Dave and Krist eventually settled their lawsuit with Courtney out of court, but the legal battles and her own dwindling commercial fortunes have stretched her financial resources thin. Since half of Kurt’s royalties are held for Frances Bean in escrow, Courtney was obliged to look a little farther afield for a source of funds. In early 2002, she sold Kurt’s unpublished diaries to Riverhead books for a reported advance of $4.5 million. A few months later, his more than twenty notebooks, full of private writings, doodles, drawings and song lyrics, were released in the form of a coffee-table book called
Journals
and became an immediate worldwide bestseller.

The publication of
Journals,
however, was not universally celebrated. One reviewer called it an act of “obscene grave robbery,” while another urged a boycott because “every unsold copy gives publishers yet another reason why something as necrophilic as this should not be done again.”

Ironically,
Journals
itself contains a hint at how Kurt might have felt about its publication. In one 1992 entry, he wrote:

Within the months between October 1991 through December 92, I have had four notebooks filled with two years worth of poetry and personal writing stolen…. The most violating thing I’ve felt this year is not the media exaggerations or the catty gossip, but the rape of my personal thoughts. Ripped out of pages from my stay in hospitals and airplane rides, hotel stays, etc. I feel compelled to say “Fuck you Fuck you to those of you who have absolutely no regard for me as a person. You have raped me harder than you’ll ever know.”

As the tenth anniversary of Kurt’s death approaches, the doubts over how he died show no signs of receding. If anything, they are stronger than ever. Kurt died just as the Internet was starting to take hold, and there are now countless websites and online forums devoted exclusively to the murder theory. Neither has Hollywood ignored it. In October 2002, NBC’s
Law & Order,
known for presenting cases “ripped from the headlines,” broadcast an episode clearly based on the Cobain murder theory. It portrays an ambitious but widely hated female rocker whose rock star husband had apparently committed suicide sometime before.

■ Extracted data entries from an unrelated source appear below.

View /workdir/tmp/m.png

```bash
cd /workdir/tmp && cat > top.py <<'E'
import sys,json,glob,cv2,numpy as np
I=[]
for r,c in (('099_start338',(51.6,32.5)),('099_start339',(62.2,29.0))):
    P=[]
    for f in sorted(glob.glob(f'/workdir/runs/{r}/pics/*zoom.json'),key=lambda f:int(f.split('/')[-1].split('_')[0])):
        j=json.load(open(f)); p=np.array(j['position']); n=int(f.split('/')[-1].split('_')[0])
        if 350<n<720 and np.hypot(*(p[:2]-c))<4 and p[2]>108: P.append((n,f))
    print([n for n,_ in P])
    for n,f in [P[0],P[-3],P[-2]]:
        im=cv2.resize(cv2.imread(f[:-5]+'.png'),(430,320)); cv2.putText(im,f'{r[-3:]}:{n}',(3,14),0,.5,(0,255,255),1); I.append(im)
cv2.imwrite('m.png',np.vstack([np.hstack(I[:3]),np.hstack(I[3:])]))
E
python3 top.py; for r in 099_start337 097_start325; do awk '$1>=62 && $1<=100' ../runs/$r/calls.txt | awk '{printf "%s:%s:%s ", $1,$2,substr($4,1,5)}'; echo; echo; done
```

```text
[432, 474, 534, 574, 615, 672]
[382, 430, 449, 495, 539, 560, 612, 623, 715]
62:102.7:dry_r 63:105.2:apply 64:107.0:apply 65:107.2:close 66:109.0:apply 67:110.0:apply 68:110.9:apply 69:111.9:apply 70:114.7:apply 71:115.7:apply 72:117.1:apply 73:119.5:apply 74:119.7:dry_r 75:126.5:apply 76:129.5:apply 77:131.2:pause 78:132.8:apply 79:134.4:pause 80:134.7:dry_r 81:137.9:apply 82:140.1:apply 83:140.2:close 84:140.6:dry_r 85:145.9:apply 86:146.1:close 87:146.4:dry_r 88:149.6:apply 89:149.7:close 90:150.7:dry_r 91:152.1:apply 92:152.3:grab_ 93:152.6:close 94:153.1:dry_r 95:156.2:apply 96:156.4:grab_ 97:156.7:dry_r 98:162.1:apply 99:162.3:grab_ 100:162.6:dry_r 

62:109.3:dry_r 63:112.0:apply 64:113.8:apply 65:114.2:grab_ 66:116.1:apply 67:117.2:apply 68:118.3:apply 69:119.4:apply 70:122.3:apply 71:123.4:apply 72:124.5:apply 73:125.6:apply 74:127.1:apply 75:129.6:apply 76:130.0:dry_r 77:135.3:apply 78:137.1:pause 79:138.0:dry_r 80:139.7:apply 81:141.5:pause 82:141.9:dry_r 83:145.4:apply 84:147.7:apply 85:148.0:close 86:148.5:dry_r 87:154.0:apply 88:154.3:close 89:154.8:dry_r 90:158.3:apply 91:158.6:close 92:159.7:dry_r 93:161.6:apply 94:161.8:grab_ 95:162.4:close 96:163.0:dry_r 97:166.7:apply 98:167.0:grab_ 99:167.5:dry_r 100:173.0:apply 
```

When her own father accuses her of killing her husband and a diligent P.I. works to have the case reopened, her husband’s death is found to be a murder.

Tom Grant is encouraged by such mainstream acceptance of the murder theory. Although he no longer works full-time as a private investigator, this “grunge world Inspector Javert,” as one newspaper called him, continues to devote considerable time and energy to the Cobain case. He has vowed to pursue his investigation for another ten years if necessary, until “justice is done.”